Deciphering what consumers want
The number one job for marketers is to predict what people will want and then convince them to purchase them. Retailers such as Amazon and Netflix have been using a technique called targeted upselling, which is a system of recommending products or services to their customers. These options are given using collaborative filtering and use suggestions based on a customer’s previous purchase. This is no simple task, as consumers are always changing their minds, on what they like, or if they are buying something for themselves or a gift, which could mean a completely different selection.
The search for a better recommendation continues with numerous companies selling algorithms that promise a retailer more of an edge. For instance, Barneys New York, the upscale clothing store chain, says it got at least a 10 percent increase in online revenue by using data mining software that finds links between certain online behavior and a greater propensity to buy.
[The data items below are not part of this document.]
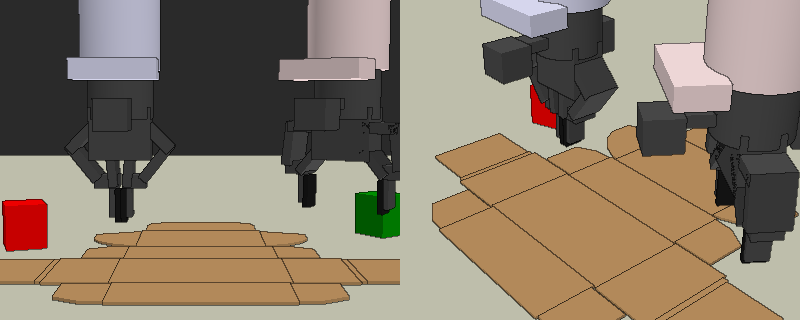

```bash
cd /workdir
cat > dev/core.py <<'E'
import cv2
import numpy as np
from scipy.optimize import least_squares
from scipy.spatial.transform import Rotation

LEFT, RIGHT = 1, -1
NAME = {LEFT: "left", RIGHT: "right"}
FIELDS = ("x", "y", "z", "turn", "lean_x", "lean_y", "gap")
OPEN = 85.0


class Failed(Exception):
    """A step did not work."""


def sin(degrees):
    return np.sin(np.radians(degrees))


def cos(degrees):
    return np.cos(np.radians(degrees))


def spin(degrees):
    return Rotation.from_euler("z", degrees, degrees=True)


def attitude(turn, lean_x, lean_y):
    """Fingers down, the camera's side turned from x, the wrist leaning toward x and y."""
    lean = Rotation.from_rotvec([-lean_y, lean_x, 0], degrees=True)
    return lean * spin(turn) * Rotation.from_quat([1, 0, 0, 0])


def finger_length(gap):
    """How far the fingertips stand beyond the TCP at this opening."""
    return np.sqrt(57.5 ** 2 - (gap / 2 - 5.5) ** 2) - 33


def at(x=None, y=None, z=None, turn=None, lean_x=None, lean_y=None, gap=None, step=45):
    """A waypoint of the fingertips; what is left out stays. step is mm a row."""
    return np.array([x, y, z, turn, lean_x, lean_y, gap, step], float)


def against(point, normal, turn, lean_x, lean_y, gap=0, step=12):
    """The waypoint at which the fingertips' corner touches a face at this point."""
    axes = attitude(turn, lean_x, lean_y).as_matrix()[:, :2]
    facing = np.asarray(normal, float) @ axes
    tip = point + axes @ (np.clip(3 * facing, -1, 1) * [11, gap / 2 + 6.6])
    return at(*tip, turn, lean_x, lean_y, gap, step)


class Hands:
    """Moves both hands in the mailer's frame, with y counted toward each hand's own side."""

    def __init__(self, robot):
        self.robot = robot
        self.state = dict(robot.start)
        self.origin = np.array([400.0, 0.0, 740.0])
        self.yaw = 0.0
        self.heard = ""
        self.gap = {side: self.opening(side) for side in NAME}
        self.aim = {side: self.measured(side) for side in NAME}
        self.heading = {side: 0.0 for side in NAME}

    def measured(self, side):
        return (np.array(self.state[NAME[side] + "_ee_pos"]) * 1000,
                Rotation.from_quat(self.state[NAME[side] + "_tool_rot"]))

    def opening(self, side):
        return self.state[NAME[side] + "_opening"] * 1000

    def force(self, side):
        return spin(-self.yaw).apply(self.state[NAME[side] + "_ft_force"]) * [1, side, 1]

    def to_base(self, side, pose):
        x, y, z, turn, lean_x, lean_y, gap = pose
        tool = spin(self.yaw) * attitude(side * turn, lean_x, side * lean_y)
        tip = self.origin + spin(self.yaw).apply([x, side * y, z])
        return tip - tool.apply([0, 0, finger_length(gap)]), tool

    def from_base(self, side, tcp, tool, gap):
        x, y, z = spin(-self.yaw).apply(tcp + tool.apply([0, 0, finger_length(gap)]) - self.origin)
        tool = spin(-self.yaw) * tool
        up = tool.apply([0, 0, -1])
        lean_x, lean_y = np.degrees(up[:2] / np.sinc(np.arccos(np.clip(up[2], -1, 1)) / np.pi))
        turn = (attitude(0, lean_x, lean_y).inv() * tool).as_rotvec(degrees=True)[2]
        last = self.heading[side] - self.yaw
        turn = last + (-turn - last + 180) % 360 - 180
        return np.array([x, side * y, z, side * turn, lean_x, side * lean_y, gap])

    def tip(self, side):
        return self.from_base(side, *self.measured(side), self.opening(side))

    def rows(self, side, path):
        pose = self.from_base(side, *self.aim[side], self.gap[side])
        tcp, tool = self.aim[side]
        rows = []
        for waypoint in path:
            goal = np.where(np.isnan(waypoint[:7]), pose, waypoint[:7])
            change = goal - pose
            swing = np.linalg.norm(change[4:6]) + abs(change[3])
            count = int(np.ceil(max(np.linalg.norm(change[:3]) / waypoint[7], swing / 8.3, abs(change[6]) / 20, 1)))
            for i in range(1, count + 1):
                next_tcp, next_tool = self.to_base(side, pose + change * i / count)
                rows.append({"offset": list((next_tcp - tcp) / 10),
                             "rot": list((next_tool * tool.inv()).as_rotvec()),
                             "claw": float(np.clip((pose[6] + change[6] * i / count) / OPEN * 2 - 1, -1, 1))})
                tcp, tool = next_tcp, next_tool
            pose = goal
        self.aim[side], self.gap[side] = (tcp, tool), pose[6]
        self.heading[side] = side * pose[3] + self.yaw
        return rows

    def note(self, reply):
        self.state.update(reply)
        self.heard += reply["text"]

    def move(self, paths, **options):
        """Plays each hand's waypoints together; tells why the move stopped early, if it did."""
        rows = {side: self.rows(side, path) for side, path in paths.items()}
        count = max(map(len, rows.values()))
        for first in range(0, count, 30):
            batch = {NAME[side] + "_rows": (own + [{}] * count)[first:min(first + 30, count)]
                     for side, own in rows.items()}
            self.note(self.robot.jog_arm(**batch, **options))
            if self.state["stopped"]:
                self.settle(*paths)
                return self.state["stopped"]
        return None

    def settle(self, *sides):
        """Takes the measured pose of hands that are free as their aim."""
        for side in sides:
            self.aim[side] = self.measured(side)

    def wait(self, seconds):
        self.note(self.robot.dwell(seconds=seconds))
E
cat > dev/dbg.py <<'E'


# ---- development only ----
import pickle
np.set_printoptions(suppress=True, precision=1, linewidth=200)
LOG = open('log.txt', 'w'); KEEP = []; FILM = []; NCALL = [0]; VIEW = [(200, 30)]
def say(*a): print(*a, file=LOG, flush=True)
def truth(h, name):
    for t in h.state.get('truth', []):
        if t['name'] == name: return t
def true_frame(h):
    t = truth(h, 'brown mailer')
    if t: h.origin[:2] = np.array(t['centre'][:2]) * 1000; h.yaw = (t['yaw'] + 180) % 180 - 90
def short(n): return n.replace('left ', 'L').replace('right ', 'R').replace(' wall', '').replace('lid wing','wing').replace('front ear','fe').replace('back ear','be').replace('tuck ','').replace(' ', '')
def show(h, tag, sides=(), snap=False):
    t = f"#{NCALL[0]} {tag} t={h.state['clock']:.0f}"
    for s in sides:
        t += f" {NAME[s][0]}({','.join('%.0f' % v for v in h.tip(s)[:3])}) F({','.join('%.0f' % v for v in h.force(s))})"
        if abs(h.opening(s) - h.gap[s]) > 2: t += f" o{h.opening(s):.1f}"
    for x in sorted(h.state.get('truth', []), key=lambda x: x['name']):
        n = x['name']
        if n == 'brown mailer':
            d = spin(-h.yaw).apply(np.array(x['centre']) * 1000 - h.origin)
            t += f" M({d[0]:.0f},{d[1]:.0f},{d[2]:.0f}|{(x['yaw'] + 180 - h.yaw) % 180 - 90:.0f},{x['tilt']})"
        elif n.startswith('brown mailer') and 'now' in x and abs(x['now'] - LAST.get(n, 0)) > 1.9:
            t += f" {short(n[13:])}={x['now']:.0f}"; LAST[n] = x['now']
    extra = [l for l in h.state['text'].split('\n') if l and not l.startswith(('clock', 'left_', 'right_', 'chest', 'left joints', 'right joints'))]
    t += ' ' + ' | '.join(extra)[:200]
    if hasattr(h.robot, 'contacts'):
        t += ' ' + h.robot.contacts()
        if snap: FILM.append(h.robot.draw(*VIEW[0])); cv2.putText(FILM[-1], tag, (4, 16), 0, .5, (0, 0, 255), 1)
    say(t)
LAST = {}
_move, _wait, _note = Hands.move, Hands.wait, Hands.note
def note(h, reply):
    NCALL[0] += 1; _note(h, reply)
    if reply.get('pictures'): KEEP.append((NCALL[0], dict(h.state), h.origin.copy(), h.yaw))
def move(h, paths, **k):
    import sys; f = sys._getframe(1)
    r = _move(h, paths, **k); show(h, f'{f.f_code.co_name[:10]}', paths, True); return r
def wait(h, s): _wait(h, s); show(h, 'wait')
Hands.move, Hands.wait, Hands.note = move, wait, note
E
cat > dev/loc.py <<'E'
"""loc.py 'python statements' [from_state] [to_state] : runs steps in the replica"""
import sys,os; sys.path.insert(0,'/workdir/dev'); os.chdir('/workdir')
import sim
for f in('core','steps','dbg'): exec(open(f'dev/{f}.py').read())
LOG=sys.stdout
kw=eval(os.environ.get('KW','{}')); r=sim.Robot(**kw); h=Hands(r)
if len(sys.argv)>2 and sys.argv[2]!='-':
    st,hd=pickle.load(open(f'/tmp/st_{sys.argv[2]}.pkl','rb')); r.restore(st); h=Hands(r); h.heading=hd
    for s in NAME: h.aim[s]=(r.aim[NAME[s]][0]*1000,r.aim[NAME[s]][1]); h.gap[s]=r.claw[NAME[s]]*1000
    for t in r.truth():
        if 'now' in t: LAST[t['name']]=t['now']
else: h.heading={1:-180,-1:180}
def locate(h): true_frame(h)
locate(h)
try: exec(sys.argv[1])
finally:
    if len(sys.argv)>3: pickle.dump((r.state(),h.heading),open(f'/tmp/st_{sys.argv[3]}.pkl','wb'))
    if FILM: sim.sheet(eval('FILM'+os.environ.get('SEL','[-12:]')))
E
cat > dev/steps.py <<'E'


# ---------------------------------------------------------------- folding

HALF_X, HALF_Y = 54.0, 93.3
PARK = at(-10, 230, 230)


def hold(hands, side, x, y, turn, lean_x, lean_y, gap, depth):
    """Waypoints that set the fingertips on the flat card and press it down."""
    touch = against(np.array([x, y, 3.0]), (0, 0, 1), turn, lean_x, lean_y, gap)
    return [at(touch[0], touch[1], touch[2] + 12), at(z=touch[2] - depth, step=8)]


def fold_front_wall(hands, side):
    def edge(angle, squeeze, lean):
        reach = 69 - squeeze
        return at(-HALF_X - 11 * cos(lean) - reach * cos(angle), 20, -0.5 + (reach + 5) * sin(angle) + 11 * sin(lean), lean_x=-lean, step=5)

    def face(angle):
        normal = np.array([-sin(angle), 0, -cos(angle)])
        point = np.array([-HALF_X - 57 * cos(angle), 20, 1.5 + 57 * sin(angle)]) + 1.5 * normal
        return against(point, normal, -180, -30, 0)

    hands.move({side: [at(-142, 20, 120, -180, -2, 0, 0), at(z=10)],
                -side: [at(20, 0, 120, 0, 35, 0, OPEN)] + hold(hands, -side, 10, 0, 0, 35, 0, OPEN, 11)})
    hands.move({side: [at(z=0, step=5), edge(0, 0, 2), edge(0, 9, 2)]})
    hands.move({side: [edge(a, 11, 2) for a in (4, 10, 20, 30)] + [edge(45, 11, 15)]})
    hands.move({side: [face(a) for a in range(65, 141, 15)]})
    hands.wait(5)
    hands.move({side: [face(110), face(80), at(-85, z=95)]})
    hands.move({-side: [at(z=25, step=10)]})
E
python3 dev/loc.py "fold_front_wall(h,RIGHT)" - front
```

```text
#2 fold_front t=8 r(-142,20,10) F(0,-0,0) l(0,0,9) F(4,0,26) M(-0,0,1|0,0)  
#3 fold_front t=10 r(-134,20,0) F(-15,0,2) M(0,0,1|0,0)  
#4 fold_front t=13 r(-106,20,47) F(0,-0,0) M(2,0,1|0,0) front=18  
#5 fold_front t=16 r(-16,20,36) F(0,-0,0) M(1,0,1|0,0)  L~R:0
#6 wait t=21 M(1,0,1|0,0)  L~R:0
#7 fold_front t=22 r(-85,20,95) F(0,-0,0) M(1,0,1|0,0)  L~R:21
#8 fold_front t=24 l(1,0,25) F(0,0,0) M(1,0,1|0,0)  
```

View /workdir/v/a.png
Using a system developed by Proclivity Systems, Barneys used data about where and when a customer visited its site and other demographic information to determine on whom it should focus its e-mail messages.
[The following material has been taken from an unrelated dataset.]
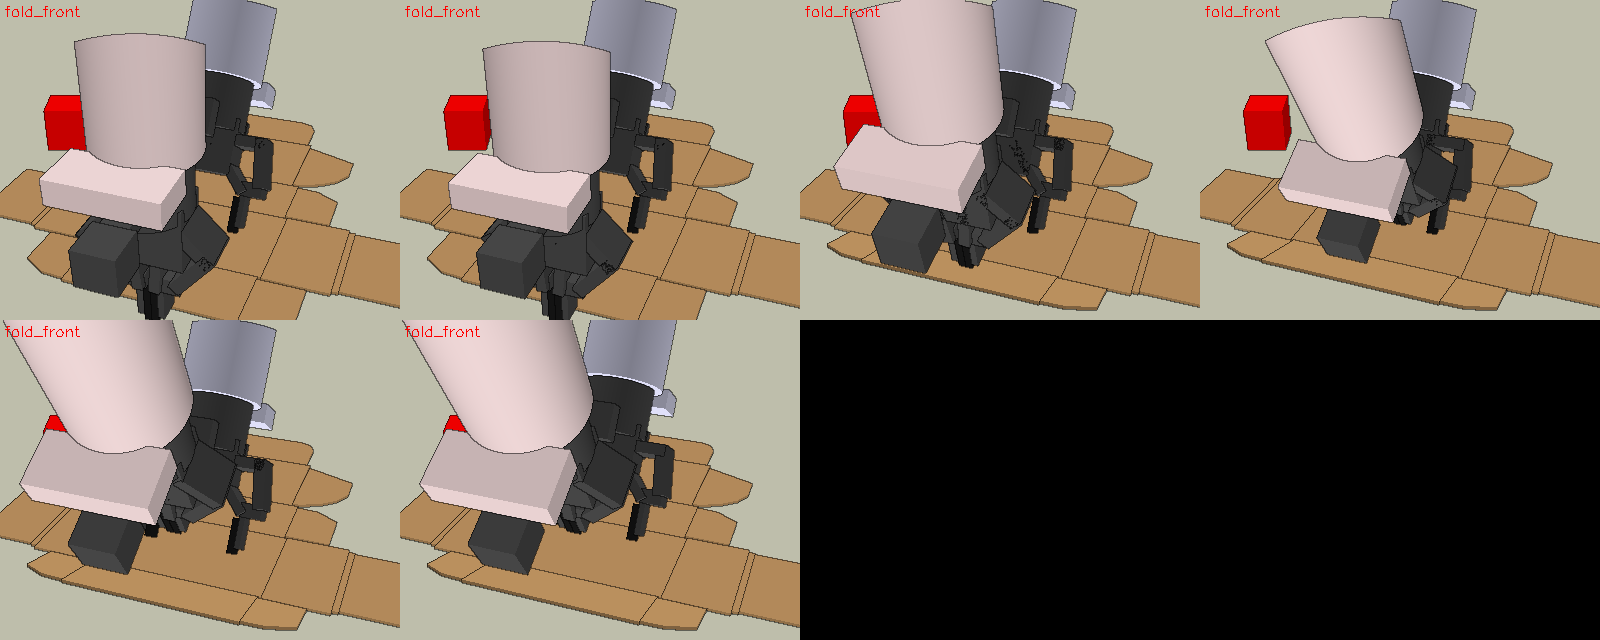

For instance, an e-mail message announcing sales might go to those Web site visitors who had purchased certain products or types of products in the past, but who had done so only when the items were on sale. In the simplest terms, if someone buys only when something is on sale, but never buys anything in December, then the e-mail sale flier might not be sent to that customer in December. “There is a digital trail of interest left by customers,” said Sheldon Gilbert, Proclivity’s chief executive and founder.